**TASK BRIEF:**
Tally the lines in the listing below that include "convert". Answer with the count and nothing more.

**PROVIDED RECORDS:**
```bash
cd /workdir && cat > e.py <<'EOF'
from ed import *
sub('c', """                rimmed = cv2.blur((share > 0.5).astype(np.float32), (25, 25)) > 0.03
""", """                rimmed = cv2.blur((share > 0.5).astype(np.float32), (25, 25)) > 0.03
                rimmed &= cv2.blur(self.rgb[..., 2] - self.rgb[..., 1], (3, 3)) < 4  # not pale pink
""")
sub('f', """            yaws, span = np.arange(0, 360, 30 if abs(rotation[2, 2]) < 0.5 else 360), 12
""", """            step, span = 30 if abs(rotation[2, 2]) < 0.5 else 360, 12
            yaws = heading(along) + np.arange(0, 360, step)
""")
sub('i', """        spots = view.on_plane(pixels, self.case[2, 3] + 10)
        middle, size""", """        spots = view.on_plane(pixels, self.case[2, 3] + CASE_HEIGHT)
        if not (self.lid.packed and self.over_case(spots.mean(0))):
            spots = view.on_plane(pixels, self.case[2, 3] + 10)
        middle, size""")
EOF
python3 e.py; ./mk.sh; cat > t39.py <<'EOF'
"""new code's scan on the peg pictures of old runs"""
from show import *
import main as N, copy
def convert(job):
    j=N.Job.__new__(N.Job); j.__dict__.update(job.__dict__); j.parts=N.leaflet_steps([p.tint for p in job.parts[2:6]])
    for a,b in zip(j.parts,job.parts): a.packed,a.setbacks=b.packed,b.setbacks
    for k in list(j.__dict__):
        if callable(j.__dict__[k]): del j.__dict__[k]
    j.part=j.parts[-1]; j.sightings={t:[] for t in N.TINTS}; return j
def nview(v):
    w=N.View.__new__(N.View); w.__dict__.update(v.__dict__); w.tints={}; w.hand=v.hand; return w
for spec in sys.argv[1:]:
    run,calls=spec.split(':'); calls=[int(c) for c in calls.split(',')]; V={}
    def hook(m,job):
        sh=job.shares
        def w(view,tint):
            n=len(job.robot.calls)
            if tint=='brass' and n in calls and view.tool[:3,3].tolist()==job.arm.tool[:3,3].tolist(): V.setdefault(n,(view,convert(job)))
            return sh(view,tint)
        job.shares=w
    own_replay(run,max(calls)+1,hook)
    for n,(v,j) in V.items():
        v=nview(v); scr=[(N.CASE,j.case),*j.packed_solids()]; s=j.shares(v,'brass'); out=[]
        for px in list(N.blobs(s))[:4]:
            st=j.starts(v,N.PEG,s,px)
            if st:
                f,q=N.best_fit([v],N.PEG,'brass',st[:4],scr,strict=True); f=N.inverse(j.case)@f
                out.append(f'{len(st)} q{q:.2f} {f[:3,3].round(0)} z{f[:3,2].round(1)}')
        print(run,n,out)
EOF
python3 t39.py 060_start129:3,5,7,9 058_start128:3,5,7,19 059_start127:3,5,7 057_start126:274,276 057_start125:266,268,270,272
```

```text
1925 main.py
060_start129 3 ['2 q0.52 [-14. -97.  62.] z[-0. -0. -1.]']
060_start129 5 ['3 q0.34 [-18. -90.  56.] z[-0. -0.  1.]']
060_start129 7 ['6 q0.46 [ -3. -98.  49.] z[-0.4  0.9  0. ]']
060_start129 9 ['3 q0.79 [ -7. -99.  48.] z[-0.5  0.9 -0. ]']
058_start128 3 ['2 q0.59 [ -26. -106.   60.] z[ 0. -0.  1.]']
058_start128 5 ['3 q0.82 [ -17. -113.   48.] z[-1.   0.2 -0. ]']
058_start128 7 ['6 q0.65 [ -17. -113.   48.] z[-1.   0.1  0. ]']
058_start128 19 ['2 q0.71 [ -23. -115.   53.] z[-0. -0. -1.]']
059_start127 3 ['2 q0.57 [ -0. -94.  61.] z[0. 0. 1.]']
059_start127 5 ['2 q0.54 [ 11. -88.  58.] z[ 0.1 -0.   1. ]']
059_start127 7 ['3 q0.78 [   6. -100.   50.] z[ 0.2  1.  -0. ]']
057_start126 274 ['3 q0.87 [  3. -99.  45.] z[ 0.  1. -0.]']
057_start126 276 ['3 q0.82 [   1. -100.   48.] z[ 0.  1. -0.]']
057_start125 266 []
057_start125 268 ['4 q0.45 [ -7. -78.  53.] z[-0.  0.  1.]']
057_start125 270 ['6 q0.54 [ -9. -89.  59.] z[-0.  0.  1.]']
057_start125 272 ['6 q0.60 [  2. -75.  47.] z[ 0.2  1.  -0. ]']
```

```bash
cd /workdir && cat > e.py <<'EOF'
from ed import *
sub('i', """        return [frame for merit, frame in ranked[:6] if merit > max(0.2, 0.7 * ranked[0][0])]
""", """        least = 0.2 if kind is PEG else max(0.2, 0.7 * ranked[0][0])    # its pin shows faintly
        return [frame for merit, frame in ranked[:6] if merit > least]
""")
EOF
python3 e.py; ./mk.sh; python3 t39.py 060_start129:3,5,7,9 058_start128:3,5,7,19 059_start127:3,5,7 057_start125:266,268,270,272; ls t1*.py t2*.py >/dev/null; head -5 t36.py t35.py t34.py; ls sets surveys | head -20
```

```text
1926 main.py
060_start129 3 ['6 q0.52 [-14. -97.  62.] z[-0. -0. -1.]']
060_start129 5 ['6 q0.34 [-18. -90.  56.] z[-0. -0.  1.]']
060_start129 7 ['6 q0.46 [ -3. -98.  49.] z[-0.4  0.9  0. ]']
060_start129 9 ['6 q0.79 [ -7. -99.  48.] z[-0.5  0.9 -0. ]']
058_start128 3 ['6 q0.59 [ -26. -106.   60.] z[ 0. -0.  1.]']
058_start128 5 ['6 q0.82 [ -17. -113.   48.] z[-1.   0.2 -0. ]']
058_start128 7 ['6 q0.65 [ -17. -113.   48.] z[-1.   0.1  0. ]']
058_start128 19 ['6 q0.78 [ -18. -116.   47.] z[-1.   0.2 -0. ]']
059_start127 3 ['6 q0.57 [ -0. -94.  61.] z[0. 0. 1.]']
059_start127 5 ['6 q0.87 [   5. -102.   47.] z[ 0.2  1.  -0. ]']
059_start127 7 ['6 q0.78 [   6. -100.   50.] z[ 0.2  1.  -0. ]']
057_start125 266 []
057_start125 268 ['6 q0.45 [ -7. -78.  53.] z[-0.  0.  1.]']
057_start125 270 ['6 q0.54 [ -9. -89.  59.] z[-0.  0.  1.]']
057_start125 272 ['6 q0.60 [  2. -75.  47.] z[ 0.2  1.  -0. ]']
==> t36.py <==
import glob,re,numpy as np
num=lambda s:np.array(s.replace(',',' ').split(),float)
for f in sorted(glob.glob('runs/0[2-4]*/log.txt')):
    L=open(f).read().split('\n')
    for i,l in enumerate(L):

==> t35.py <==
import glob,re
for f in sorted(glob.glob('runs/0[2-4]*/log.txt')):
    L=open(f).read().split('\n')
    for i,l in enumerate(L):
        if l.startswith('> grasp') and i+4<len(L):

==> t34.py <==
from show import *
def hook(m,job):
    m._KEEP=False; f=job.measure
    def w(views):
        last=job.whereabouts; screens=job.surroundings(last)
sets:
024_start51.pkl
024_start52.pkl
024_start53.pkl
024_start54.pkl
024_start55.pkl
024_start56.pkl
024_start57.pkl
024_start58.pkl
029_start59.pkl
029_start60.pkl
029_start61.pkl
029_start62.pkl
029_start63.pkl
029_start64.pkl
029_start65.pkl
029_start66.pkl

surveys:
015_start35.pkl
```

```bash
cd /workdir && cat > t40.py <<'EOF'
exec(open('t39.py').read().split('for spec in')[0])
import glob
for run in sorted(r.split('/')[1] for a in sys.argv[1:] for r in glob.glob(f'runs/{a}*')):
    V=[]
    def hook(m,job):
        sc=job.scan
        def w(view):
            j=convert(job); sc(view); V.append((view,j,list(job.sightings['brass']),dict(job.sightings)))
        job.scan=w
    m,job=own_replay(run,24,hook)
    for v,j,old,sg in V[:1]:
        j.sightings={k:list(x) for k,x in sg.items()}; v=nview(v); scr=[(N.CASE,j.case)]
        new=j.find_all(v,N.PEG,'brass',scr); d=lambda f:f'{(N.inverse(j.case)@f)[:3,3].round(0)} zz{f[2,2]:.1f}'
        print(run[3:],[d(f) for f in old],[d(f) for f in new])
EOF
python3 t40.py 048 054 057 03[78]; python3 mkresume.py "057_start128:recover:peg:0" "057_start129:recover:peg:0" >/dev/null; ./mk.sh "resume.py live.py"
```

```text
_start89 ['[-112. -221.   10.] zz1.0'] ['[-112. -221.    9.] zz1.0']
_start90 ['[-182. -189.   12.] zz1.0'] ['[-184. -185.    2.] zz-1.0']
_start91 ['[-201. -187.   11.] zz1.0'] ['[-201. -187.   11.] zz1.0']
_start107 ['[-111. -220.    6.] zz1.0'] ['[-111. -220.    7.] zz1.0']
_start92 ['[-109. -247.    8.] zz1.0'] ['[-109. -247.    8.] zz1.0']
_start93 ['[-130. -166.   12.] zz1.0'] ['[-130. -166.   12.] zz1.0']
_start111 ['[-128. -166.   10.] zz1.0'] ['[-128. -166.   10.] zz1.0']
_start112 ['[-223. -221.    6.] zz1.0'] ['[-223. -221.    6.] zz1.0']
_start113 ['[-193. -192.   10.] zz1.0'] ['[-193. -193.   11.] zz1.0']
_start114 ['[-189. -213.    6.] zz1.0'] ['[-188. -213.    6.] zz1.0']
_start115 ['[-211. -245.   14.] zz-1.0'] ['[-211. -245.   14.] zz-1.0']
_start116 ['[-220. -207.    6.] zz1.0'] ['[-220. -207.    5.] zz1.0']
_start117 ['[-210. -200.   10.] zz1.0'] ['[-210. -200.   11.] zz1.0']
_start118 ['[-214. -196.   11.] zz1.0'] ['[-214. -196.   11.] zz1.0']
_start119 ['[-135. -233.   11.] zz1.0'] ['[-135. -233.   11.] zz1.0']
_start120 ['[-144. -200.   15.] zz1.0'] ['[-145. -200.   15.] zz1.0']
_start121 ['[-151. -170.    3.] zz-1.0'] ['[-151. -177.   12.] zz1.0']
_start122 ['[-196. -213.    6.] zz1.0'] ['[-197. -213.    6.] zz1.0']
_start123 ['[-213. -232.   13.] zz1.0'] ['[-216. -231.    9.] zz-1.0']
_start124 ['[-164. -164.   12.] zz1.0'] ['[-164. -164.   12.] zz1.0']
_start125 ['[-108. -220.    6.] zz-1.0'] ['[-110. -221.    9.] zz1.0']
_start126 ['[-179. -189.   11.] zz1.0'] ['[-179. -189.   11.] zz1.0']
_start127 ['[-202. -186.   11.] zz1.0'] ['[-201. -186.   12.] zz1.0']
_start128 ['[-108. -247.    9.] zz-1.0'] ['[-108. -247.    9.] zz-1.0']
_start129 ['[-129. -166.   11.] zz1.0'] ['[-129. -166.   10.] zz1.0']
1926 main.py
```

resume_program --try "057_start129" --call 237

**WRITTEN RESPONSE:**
3